Our banking sector comes across as a star, according to a July 2009 report by the International Monetary Fund.  The IMF compared Canadian banks to a large basket of US, British, Swiss, Japanese and other international banks and determined that it was the conservative lending policies, capital funding from retail client deposits (which are more stable than wholesale funding models) and higher balance sheet liquidity that allowed our banks to withstand the financial tsunami.  Our banks were less leveraged, the retail client was a stable depositor and our sane mortgage model avoided the massive erosions of capital that plagued the US and British banks.  Ironically, prior to the crisis our banks were not the best capitalized on the list, landing in the third quartile; however our banks lost far less of their capital during the crisis than their international peers, many of whom saw capital declines of 70 to 85 percent and ran into the arms of government for relief funding.
The IMF report highlights that Canadian banks were exemplary in their limited exposure to troubled U.S. assets.  While many international banks snapped up U.S. mortgage-backed securities because of their high rates of return (supposedly) the Canadian banks held their mortgages rather than packaged and traded them, so they had less liquidity for investment in riskier vehicles and had the incentive to make sure that the loans they were making were of high quality.  Canada’s regulatory environment also has more stringent capital requirements that gave our banks a more stable equity base when the capital markets started to slide.
The great irony is that what saved our banks over the past two years is exactly what our banks used to be criticized for; too stodgy, focused at home, and too small to compete effectively in international capital markets for big deals.  Going forward, if the US re-regulates the banking industry to look like what it did at the end of the 1970s then the American banks are likely to look and behave a lot more like Canadian ones.  If US banks re-trench in this way, then perhaps the Chinese and Indian banks will be the big risk-takers in the next wave of international finance.
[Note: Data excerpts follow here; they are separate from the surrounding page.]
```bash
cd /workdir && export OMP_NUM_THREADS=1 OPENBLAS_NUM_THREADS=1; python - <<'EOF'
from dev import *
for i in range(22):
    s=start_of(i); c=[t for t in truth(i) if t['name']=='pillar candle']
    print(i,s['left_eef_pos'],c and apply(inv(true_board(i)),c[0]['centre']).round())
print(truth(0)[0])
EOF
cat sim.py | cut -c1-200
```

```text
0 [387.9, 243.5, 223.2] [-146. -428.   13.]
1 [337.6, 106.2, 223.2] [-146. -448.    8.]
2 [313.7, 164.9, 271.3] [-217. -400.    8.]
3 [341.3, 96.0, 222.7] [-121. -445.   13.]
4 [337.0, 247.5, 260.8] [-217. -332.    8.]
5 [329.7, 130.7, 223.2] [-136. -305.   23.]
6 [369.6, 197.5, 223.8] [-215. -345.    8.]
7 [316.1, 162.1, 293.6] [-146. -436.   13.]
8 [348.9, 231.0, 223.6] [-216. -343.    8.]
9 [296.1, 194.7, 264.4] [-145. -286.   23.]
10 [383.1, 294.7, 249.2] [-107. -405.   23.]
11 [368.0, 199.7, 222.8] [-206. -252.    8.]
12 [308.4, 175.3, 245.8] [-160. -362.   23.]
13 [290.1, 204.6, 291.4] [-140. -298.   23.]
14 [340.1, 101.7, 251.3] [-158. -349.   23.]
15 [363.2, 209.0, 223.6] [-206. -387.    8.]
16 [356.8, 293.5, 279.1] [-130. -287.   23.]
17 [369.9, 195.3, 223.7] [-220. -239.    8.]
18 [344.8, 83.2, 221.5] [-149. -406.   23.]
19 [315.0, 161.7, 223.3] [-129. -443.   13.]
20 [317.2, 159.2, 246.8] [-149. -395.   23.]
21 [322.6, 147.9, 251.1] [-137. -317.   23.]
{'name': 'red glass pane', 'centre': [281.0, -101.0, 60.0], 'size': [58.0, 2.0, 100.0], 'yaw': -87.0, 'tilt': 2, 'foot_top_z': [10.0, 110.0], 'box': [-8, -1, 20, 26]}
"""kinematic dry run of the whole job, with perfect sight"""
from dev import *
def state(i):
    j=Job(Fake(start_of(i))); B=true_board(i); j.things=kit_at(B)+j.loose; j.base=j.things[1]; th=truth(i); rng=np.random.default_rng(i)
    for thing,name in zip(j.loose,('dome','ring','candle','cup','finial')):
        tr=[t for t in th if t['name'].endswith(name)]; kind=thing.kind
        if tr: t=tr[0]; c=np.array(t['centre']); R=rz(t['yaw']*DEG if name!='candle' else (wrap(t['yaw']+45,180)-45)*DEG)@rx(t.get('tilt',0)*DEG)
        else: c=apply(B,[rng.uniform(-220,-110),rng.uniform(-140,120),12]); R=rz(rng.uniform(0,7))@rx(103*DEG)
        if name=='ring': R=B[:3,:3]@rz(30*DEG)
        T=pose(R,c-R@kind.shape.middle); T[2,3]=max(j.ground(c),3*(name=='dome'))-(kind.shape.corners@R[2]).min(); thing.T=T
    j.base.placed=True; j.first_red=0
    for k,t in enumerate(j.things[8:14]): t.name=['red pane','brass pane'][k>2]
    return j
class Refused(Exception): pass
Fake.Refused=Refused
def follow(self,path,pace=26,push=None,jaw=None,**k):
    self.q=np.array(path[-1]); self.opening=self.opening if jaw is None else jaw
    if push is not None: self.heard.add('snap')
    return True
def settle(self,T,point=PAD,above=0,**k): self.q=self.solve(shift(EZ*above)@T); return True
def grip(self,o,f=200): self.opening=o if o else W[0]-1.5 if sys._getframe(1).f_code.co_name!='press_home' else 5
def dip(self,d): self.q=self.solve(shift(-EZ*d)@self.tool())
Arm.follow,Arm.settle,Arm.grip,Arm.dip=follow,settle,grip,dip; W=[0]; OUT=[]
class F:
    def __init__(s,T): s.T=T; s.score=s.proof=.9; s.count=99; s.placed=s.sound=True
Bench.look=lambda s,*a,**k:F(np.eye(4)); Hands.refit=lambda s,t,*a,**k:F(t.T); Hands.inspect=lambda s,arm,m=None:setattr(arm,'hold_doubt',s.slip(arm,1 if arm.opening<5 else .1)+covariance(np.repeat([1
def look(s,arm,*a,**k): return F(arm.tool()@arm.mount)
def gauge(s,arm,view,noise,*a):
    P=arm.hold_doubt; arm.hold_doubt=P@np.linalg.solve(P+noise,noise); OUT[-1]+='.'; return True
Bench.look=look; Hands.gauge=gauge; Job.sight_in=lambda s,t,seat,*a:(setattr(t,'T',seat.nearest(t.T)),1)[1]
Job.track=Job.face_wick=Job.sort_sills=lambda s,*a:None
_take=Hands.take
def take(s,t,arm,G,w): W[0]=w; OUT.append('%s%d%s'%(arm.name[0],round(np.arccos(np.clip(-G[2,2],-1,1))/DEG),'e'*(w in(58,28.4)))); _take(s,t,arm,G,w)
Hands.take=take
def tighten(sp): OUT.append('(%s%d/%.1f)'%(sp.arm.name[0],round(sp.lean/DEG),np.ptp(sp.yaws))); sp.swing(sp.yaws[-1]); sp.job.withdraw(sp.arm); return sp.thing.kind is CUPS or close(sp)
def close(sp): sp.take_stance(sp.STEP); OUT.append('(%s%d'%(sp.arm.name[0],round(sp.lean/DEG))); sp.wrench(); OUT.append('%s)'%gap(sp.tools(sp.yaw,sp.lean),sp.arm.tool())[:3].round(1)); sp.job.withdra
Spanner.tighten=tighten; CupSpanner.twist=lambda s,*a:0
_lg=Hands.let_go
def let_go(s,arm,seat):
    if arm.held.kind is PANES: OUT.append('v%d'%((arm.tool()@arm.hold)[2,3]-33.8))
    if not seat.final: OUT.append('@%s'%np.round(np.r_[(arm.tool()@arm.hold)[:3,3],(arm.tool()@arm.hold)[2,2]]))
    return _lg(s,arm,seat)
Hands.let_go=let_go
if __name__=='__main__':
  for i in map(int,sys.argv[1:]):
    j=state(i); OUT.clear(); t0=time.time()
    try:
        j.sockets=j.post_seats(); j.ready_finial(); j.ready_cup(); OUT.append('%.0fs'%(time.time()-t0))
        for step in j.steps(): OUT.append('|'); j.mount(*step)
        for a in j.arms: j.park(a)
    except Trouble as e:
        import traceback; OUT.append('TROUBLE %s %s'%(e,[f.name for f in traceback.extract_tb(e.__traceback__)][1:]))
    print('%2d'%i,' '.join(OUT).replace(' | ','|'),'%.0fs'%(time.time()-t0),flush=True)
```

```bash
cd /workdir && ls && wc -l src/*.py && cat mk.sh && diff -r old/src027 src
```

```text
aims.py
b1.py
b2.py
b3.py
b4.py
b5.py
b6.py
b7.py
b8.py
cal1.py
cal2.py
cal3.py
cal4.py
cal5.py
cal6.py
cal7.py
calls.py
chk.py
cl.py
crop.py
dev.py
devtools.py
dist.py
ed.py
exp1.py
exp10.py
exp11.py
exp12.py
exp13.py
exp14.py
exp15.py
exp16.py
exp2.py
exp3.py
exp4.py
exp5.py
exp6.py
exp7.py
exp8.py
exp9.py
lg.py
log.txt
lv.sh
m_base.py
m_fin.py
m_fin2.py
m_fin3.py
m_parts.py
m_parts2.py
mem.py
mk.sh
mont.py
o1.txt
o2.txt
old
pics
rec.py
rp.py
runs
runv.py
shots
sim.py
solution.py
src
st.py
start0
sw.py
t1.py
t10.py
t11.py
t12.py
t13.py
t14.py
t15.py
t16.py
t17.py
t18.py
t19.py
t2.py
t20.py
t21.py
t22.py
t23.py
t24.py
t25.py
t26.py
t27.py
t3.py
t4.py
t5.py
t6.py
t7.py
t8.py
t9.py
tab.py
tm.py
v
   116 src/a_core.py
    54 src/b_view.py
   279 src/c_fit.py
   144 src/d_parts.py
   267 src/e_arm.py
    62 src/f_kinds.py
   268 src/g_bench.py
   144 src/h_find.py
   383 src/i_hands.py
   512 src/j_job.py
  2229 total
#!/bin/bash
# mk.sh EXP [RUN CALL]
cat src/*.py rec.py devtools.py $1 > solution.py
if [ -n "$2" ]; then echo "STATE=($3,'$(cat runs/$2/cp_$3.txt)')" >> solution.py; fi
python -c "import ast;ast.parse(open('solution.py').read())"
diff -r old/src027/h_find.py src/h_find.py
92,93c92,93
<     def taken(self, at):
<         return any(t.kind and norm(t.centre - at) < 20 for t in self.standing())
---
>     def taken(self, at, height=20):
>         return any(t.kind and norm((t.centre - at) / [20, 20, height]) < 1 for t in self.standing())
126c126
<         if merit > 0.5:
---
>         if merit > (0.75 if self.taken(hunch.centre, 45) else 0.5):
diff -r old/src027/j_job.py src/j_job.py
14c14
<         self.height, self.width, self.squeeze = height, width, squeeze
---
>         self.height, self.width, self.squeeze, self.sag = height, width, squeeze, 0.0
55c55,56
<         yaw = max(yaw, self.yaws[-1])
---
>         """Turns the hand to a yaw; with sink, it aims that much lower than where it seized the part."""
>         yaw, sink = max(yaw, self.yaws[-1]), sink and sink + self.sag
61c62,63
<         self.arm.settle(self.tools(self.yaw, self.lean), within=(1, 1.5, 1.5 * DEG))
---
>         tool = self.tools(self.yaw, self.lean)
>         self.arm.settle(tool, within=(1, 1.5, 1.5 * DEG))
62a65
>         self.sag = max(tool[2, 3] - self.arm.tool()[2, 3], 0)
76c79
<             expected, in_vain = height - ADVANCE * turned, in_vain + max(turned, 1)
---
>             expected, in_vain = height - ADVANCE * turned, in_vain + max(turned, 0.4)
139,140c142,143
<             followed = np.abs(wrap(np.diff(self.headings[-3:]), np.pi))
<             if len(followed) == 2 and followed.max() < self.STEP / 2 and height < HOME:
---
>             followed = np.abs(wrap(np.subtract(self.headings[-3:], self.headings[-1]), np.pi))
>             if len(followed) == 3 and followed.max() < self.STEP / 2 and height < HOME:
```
Readers already know that Canada’s national debt and annual federal deficit are lower than those of the European Community and substantially below the US deficit for fiscal 2009, estimated at 10% of GDP.  The corresponding figure for Canada is estimated at 3% of GDP, which even at $50 billion is still far less on a percentage basis than most of the deficits of the 1980s.
Politicians are often counseled not to waste a good crisis, and this one offers many opportunities to fix longstanding structural problems in Canadian economic policy because we are in a stronger position than most of our OECD competitors.  Canada had better shape us fast, though, because our true challengers of the 21st century are China and India, not the US and Europe.  The sooner we learn how to position ourselves to trade with these two giants the better, and we can learn to do so while our old-world competitors are still digging themselves out of a far deeper hole than ours.